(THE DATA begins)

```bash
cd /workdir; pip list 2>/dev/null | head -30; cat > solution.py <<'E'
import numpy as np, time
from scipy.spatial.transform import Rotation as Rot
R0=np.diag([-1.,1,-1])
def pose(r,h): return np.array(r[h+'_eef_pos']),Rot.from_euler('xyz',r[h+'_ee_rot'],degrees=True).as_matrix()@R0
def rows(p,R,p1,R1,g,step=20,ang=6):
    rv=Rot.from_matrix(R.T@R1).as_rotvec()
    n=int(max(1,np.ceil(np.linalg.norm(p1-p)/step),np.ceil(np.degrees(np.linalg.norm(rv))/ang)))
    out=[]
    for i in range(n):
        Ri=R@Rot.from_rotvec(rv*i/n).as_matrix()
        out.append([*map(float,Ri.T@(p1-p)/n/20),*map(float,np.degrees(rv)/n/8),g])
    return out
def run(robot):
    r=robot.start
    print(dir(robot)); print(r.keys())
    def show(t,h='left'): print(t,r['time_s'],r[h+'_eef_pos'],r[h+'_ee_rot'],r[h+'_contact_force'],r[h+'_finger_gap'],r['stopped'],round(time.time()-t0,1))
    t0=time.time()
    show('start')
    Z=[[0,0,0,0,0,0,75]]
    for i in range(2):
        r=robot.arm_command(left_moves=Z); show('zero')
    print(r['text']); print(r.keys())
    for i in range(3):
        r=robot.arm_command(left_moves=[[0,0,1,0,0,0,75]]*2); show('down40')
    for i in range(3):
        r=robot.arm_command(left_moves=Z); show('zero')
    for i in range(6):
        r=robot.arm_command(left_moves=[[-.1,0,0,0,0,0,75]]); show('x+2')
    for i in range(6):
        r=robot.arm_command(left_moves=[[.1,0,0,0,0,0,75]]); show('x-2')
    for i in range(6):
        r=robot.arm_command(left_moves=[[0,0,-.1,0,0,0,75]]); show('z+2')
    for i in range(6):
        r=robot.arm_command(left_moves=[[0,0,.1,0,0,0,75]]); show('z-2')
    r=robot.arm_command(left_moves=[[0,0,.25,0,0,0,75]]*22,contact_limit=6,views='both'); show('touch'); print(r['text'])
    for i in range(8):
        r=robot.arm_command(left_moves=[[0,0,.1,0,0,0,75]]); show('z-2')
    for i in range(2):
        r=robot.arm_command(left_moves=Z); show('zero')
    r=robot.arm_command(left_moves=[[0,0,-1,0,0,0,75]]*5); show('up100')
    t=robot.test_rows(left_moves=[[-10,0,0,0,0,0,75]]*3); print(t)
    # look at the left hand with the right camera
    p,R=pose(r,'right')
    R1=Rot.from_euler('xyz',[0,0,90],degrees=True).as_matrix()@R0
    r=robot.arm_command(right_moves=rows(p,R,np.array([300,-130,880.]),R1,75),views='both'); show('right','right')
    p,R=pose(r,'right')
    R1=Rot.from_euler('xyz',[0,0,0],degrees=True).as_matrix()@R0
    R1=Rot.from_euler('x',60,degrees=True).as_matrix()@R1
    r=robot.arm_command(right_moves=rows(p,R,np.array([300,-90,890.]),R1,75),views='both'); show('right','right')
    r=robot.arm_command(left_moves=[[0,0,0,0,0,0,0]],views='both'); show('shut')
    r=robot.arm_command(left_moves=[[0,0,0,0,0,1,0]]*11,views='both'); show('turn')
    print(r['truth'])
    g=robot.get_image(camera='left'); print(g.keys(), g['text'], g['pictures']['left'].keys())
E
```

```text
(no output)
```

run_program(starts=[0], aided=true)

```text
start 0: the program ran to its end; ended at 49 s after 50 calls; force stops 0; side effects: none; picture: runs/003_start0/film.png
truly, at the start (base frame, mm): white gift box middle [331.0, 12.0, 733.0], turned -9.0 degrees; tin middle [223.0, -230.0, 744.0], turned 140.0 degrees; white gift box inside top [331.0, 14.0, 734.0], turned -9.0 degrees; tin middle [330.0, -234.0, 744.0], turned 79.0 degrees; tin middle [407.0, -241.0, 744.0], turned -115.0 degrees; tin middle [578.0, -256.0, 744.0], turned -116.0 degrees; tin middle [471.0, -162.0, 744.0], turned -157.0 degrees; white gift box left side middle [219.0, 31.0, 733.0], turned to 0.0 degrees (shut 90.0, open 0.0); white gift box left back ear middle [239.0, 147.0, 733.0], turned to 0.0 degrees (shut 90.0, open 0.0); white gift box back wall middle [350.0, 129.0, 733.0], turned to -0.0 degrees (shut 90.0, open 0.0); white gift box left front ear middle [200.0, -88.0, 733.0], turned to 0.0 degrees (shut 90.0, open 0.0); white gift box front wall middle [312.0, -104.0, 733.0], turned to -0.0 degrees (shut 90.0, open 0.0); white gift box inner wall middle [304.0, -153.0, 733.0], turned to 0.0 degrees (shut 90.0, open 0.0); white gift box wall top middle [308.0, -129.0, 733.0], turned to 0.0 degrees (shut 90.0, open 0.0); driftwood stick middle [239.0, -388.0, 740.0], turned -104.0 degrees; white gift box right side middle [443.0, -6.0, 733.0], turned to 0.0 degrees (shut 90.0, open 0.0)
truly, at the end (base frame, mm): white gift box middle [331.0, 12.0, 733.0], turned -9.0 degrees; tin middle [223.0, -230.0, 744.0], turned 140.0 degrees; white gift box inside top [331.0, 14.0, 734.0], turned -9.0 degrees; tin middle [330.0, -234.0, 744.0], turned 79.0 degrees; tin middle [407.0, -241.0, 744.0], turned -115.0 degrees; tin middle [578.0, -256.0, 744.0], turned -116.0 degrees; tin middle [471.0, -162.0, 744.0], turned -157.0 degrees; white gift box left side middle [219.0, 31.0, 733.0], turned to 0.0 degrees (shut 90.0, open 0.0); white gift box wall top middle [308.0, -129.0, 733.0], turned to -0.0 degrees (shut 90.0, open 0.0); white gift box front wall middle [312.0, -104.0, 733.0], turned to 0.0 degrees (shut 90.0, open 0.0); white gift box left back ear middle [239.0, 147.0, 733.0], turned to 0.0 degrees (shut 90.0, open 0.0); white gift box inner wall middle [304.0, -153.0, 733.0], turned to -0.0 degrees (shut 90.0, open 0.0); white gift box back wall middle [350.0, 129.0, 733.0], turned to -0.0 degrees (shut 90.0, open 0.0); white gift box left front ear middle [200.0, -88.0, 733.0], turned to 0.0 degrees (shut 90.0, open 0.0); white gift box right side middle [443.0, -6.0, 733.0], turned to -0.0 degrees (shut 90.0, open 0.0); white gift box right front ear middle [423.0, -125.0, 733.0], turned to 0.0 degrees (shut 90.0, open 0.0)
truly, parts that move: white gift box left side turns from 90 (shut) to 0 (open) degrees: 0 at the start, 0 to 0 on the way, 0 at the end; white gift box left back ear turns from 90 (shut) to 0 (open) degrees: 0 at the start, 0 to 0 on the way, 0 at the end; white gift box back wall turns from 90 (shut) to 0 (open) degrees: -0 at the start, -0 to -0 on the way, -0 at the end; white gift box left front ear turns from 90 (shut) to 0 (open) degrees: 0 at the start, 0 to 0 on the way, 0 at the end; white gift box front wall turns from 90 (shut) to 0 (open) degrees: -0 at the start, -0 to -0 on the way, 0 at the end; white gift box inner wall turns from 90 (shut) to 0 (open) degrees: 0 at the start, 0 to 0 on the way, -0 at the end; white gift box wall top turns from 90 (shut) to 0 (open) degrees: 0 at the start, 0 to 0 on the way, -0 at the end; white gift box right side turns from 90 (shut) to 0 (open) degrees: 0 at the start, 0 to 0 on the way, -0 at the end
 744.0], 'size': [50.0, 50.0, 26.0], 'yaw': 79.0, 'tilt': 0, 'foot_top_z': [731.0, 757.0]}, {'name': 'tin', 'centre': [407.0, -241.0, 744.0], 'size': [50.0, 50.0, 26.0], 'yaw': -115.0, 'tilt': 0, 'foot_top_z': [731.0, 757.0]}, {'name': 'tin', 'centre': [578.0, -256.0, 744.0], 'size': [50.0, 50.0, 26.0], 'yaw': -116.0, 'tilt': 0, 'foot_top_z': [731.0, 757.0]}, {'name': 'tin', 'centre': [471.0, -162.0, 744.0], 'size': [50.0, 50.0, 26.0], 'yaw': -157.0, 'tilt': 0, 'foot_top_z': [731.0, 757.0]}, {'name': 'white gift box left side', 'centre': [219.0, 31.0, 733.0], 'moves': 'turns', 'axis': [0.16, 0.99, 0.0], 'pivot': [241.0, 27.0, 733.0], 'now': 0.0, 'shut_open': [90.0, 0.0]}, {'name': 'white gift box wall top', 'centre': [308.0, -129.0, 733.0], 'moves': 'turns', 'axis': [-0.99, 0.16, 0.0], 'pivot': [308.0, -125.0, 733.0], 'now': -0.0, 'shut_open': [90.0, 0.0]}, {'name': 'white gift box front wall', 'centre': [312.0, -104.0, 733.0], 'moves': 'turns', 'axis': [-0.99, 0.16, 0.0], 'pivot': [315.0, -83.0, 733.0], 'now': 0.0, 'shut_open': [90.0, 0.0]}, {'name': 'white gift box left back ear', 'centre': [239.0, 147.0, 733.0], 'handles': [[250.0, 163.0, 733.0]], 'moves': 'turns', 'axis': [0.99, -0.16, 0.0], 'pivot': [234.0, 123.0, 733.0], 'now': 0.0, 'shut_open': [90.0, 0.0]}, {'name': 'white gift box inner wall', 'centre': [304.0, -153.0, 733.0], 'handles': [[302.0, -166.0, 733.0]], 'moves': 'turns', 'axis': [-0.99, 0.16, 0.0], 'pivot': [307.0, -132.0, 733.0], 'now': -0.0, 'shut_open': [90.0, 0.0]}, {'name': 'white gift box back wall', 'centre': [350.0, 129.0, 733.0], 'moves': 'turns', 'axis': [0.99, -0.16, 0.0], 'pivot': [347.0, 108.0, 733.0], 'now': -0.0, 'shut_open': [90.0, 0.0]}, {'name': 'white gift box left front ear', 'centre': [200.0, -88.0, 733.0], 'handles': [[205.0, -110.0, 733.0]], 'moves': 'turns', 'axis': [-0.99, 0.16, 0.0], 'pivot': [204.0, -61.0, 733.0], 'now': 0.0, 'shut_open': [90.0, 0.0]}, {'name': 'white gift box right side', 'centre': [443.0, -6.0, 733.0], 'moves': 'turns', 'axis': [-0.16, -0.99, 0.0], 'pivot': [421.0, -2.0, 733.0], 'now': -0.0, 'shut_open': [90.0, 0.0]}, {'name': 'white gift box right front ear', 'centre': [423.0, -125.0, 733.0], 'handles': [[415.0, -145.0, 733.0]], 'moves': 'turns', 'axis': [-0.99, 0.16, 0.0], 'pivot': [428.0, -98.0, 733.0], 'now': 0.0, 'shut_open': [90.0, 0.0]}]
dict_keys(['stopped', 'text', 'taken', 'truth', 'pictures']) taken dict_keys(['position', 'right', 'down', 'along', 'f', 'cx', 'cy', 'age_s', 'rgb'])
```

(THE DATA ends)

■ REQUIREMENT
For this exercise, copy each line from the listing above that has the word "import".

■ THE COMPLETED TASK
import numpy as np, time
from scipy.spatial.transform import Rotation as Rot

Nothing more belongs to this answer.